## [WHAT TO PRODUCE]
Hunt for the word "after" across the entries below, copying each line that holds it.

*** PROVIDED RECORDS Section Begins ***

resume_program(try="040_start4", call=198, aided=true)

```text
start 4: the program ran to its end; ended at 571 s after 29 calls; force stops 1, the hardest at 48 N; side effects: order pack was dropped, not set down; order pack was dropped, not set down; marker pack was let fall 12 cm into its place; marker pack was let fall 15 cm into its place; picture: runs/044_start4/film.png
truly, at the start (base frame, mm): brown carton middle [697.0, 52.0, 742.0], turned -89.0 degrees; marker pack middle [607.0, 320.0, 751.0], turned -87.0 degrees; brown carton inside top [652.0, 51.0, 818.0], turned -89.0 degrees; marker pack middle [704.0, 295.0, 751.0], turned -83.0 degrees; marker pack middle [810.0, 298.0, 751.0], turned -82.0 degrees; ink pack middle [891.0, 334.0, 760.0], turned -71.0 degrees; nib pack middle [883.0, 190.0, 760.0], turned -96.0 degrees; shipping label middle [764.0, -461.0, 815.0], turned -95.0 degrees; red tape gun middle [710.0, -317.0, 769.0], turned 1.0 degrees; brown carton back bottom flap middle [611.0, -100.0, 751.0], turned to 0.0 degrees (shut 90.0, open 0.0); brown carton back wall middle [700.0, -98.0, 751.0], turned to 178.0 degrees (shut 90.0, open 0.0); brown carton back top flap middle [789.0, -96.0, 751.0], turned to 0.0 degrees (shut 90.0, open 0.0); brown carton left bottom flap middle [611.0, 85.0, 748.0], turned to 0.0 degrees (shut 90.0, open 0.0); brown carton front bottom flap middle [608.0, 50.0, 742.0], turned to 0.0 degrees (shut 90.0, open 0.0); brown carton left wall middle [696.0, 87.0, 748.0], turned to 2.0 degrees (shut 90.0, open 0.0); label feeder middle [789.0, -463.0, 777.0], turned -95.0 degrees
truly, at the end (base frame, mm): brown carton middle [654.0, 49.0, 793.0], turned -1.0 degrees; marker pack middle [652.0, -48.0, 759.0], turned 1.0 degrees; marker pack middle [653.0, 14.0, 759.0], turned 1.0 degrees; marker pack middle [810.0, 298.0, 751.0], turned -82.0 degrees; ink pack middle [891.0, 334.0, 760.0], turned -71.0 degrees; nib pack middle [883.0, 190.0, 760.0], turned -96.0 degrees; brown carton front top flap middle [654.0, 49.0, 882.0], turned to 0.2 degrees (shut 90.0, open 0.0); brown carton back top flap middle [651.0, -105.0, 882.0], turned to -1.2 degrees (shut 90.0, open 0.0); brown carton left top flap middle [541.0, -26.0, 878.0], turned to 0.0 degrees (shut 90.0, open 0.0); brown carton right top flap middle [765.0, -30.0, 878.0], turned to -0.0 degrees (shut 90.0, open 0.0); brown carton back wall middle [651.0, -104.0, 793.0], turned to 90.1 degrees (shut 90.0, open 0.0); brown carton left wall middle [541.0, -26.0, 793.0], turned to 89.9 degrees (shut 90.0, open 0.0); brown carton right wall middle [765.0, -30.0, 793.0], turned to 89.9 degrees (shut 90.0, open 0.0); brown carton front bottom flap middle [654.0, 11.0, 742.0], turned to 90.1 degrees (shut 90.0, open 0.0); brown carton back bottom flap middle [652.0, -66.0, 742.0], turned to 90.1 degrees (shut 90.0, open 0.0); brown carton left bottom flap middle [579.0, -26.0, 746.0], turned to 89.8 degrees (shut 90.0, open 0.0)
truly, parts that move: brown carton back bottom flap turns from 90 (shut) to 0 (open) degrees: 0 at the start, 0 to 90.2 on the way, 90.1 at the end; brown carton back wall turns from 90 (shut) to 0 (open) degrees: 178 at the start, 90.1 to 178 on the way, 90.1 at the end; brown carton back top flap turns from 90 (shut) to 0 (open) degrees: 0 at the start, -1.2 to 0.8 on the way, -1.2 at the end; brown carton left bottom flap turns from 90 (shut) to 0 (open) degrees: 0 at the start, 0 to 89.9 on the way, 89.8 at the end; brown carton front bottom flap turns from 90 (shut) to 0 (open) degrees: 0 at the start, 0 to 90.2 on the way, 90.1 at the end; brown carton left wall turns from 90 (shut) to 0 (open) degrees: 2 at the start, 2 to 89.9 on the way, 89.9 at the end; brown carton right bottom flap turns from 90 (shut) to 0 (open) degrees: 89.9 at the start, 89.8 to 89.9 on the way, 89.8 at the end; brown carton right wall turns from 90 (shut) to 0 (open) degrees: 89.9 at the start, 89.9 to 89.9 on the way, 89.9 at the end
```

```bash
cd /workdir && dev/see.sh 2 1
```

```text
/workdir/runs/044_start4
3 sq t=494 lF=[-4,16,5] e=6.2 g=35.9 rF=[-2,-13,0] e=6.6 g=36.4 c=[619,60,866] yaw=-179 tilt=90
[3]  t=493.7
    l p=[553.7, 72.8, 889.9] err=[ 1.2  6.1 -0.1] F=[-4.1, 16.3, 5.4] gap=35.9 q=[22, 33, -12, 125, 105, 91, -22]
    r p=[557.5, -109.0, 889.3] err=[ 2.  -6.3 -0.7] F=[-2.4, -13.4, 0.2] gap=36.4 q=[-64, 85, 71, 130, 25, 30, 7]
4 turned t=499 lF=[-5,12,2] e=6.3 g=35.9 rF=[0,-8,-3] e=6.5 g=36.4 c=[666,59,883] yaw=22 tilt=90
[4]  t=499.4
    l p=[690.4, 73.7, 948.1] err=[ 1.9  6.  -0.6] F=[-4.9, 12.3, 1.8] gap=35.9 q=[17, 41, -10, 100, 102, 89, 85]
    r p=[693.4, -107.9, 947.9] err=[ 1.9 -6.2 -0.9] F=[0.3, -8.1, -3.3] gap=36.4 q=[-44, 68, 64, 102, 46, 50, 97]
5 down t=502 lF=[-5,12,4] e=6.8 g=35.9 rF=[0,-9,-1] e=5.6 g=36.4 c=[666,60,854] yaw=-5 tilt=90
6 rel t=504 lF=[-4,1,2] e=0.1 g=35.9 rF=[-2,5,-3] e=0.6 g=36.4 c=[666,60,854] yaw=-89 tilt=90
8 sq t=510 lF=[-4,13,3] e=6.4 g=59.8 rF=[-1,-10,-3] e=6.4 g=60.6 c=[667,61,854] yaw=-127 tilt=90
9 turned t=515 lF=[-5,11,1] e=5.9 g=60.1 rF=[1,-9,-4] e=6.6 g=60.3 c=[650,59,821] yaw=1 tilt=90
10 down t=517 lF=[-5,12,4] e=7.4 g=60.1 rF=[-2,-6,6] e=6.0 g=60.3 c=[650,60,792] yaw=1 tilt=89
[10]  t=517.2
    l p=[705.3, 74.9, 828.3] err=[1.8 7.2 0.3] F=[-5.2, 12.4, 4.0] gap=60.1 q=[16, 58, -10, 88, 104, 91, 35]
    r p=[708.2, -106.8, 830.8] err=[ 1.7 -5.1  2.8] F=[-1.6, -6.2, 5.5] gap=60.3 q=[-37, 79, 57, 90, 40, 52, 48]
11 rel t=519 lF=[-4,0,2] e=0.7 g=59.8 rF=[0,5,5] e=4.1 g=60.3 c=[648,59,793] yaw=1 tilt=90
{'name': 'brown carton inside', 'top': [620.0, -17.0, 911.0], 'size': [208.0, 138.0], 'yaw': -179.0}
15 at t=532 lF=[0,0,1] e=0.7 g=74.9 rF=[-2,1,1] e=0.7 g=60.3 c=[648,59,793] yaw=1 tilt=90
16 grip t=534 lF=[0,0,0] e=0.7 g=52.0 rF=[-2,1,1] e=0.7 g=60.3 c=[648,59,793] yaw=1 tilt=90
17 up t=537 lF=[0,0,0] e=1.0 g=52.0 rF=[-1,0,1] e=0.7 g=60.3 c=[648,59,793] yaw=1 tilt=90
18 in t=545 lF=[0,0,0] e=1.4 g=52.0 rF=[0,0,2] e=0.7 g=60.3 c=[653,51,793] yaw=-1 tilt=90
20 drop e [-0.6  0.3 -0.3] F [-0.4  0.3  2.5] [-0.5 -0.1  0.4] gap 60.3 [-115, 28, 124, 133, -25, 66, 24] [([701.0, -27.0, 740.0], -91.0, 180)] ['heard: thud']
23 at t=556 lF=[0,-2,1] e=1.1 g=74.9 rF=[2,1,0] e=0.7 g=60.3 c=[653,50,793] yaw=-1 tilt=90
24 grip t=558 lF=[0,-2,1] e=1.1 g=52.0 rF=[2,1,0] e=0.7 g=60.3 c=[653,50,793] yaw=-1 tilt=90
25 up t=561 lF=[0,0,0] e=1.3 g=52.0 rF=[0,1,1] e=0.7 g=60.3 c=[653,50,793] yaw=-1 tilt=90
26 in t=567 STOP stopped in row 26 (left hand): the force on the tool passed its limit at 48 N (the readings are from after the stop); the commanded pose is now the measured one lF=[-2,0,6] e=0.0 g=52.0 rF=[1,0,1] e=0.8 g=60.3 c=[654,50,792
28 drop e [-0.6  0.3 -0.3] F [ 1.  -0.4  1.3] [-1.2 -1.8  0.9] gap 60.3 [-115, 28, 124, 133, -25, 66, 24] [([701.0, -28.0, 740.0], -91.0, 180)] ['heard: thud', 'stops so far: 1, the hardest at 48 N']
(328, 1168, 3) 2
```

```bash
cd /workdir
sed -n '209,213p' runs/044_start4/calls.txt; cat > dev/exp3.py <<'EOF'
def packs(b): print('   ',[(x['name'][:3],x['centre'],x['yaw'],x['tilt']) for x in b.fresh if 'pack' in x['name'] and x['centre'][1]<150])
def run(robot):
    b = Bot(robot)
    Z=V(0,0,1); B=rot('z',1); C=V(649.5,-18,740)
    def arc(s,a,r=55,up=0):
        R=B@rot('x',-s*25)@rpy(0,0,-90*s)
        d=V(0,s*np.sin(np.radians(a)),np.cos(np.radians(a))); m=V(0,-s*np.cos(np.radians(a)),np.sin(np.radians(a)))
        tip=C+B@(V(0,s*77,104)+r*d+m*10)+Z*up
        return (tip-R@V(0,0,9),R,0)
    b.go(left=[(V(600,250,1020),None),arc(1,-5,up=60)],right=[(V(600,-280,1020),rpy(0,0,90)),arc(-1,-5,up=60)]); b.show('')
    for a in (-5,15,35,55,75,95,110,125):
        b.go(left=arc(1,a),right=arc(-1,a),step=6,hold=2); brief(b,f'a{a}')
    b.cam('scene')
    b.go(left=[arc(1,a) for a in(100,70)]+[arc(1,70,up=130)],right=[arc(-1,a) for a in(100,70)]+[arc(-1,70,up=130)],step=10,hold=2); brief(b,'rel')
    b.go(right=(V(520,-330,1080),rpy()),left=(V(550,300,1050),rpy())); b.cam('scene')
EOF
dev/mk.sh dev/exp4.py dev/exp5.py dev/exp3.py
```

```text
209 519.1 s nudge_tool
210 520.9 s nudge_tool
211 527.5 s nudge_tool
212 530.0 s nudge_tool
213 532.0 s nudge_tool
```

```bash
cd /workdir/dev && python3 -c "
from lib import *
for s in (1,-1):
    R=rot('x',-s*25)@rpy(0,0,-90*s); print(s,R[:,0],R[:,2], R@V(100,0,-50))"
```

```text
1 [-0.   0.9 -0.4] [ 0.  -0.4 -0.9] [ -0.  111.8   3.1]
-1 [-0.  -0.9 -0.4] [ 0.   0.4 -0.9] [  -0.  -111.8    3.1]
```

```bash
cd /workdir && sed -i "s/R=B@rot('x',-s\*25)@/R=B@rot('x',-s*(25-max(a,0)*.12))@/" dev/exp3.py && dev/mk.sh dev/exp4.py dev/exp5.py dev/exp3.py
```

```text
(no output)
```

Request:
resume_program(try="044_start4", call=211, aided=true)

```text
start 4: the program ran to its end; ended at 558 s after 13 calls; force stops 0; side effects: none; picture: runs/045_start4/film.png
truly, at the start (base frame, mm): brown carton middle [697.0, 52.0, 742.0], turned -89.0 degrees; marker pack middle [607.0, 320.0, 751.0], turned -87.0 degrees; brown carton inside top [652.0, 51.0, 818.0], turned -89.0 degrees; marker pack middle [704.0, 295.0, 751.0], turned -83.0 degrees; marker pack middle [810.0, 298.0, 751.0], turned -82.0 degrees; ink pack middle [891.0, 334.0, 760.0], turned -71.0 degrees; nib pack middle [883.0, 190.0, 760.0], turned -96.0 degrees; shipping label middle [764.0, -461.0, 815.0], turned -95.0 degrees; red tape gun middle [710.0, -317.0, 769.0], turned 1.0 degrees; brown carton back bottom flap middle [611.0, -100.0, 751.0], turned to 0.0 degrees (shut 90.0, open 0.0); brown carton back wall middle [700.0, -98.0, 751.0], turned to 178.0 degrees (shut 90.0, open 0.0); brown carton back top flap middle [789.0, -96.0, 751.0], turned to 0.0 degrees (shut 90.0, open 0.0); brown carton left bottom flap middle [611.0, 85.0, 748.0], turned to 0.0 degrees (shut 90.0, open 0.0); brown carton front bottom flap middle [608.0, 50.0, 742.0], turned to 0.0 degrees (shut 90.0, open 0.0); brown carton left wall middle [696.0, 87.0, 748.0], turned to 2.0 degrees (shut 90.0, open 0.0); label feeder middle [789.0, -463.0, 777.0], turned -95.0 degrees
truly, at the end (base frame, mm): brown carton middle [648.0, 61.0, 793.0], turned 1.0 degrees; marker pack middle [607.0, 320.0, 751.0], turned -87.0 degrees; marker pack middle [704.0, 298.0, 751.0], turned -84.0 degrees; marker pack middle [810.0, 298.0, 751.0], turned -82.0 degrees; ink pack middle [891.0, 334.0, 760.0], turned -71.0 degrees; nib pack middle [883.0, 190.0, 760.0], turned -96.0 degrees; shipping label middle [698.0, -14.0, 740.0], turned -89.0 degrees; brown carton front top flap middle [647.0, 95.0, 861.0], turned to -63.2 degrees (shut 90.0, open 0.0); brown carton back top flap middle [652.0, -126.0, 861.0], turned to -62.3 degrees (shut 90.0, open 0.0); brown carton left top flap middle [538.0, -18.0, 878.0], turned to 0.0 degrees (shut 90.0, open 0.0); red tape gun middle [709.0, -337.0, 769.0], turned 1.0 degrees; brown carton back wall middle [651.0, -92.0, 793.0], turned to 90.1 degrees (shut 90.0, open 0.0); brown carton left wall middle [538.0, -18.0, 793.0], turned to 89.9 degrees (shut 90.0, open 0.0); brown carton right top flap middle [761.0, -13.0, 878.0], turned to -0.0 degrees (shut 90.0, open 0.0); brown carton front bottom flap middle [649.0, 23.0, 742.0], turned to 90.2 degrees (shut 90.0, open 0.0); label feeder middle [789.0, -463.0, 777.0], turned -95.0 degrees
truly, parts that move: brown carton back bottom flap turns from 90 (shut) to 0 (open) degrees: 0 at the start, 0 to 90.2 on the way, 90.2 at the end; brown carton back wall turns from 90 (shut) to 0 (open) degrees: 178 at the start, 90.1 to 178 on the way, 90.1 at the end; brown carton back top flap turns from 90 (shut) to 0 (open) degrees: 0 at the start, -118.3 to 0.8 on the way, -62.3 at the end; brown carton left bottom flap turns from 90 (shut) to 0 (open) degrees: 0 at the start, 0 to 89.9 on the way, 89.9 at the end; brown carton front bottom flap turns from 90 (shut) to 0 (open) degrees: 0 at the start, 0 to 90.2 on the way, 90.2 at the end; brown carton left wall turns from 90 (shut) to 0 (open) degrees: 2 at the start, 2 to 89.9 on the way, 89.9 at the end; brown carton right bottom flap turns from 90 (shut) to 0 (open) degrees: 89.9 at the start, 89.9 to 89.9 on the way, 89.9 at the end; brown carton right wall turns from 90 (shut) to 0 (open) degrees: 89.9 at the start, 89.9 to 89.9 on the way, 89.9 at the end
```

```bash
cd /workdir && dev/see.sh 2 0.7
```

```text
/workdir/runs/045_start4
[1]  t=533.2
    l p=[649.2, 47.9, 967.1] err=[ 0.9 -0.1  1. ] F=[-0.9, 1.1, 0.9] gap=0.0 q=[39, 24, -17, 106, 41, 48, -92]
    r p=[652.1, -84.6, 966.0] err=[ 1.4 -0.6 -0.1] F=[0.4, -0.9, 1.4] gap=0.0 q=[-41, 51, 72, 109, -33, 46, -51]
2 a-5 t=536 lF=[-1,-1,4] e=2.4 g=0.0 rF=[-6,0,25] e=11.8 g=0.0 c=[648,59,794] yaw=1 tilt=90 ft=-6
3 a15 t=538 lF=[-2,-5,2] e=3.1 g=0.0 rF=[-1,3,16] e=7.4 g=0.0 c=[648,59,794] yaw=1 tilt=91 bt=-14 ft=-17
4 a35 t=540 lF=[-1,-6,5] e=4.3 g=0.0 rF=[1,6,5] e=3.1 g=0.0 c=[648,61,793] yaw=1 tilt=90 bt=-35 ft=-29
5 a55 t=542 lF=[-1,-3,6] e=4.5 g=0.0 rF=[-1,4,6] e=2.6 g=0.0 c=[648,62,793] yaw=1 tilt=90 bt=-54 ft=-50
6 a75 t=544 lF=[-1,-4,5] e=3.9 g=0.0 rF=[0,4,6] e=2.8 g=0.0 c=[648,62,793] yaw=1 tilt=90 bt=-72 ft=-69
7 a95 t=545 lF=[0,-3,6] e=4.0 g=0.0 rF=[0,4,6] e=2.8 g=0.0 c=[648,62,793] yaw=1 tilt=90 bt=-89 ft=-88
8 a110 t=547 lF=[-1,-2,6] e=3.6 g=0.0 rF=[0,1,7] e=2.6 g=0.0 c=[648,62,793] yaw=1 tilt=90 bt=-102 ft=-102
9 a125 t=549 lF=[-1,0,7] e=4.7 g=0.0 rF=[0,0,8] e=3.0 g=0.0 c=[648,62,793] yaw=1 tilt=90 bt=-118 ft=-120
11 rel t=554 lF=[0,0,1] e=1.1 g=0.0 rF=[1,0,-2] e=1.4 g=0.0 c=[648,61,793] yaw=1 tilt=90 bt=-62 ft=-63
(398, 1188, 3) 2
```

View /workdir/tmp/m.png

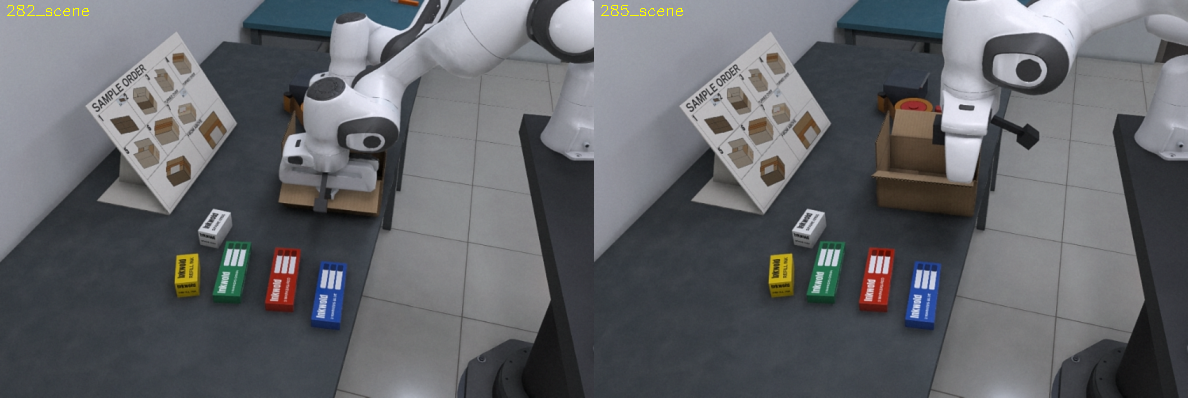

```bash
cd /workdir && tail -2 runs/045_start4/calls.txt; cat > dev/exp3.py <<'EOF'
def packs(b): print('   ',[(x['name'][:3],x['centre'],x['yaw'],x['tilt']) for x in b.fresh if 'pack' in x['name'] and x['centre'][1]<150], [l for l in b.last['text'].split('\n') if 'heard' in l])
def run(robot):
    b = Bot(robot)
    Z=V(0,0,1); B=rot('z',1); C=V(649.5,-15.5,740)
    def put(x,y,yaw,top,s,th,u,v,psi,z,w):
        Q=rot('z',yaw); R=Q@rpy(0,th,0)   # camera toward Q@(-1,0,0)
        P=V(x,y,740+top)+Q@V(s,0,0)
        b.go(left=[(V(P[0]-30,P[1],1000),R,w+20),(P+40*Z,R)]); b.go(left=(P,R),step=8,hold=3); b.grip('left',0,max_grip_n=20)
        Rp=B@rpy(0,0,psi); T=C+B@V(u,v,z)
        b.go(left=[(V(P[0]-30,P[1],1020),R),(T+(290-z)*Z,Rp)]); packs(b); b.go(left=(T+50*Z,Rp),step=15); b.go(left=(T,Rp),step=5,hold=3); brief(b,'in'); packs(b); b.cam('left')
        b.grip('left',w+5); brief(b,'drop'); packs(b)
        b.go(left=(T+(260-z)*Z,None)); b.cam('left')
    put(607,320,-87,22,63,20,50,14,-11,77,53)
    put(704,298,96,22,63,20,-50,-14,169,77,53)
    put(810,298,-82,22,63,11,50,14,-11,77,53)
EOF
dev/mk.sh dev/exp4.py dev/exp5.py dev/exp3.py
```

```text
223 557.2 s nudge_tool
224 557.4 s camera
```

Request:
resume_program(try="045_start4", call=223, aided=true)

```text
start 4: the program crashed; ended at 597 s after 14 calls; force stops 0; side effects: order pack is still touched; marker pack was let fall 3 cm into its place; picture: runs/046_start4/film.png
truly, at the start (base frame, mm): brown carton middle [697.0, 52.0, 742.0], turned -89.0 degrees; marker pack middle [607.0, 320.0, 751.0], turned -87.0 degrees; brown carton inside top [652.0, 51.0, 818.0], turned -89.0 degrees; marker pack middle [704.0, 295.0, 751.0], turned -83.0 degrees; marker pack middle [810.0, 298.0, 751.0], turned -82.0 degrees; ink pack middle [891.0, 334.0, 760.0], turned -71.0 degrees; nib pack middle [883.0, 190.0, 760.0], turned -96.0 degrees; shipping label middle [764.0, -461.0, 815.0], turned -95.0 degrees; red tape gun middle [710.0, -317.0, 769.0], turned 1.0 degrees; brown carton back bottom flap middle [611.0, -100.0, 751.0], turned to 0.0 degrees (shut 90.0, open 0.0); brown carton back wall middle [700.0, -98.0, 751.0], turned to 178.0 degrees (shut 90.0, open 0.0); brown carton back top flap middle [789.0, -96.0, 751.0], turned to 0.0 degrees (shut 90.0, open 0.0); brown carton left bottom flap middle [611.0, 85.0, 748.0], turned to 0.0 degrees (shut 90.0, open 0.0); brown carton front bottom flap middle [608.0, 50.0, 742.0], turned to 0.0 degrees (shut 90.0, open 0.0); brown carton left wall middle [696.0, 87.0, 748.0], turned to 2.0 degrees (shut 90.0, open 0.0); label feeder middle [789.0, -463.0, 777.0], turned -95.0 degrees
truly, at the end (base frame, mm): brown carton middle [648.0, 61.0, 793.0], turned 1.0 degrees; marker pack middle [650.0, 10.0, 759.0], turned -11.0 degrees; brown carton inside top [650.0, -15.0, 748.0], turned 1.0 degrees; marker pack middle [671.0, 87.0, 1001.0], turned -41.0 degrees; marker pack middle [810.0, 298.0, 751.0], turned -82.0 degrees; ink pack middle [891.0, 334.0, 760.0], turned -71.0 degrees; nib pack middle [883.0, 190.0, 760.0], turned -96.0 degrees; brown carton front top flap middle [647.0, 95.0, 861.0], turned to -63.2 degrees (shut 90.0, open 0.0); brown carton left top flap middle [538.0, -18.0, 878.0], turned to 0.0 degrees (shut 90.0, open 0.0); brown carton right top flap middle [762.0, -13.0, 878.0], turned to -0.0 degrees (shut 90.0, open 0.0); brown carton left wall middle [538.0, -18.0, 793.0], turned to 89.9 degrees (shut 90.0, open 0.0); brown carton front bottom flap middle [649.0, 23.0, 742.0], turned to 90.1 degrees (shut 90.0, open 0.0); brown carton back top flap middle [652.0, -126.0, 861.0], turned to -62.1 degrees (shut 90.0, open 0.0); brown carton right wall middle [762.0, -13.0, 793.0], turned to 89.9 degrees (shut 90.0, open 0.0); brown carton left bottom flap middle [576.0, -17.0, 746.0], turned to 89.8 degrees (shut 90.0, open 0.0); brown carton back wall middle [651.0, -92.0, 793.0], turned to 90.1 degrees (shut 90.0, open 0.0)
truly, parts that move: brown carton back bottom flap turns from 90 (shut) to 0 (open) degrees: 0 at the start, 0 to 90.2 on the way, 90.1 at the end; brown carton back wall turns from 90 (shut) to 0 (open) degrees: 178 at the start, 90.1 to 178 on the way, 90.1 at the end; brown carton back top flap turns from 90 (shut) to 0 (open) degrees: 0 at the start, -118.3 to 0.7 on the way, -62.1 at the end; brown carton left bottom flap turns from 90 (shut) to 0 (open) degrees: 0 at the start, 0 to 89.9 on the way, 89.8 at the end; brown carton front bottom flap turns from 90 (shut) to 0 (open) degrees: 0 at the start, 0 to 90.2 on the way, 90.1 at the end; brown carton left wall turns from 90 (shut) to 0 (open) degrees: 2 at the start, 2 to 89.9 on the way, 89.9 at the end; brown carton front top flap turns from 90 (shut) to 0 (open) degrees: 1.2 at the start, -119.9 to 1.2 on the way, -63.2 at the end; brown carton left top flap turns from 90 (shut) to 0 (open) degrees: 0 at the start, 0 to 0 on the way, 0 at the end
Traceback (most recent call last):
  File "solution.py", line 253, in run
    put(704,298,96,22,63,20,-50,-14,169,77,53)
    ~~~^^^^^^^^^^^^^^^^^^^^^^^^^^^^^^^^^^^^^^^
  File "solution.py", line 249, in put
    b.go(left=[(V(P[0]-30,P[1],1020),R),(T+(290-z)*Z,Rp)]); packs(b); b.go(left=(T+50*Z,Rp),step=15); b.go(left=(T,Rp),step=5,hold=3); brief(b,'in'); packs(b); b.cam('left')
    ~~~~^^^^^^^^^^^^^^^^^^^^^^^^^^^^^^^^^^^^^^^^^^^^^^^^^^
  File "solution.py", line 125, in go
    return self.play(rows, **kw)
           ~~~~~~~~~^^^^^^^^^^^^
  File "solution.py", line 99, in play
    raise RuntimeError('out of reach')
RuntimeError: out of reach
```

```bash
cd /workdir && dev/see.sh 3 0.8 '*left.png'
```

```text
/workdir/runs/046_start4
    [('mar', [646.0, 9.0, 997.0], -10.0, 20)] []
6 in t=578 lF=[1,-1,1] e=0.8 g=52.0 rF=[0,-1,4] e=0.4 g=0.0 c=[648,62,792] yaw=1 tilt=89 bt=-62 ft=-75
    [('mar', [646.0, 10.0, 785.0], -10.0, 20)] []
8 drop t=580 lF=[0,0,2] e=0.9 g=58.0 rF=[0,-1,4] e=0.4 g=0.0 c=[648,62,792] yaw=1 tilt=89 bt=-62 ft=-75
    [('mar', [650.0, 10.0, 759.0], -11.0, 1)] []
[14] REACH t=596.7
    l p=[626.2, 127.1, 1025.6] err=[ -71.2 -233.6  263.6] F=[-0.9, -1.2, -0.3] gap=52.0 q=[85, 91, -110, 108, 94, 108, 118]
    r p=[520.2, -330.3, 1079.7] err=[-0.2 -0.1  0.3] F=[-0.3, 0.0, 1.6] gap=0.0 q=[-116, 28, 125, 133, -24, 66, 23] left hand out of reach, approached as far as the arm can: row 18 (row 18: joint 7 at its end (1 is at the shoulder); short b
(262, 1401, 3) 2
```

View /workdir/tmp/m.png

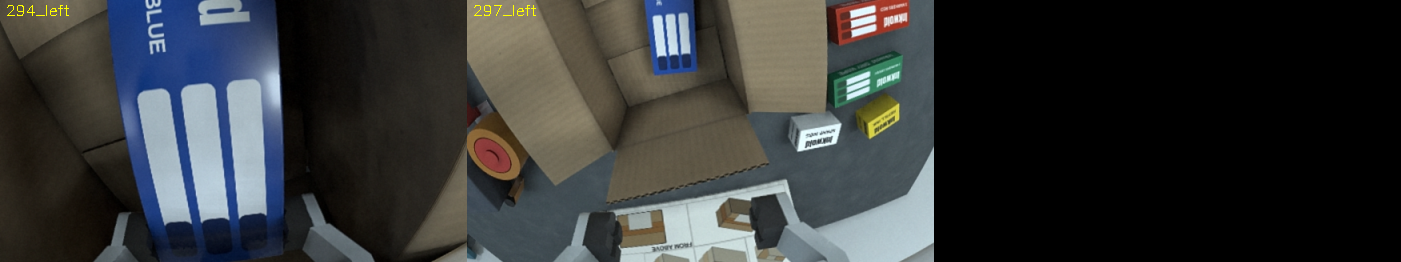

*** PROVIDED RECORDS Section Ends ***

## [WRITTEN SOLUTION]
start 4: the program ran to its end; ended at 571 s after 29 calls; force stops 1, the hardest at 48 N; side effects: order pack was dropped, not set down; order pack was dropped, not set down; marker pack was let fall 12 cm into its place; marker pack was let fall 15 cm into its place; picture: runs/044_start4/film.png
26 in t=567 STOP stopped in row 26 (left hand): the force on the tool passed its limit at 48 N (the readings are from after the stop); the commanded pose is now the measured one lF=[-2,0,6] e=0.0 g=52.0 rF=[1,0,1] e=0.8 g=60.3 c=[654,50,792
start 4: the program ran to its end; ended at 558 s after 13 calls; force stops 0; side effects: none; picture: runs/045_start4/film.png
start 4: the program crashed; ended at 597 s after 14 calls; force stops 0; side effects: order pack is still touched; marker pack was let fall 3 cm into its place; picture: runs/046_start4/film.png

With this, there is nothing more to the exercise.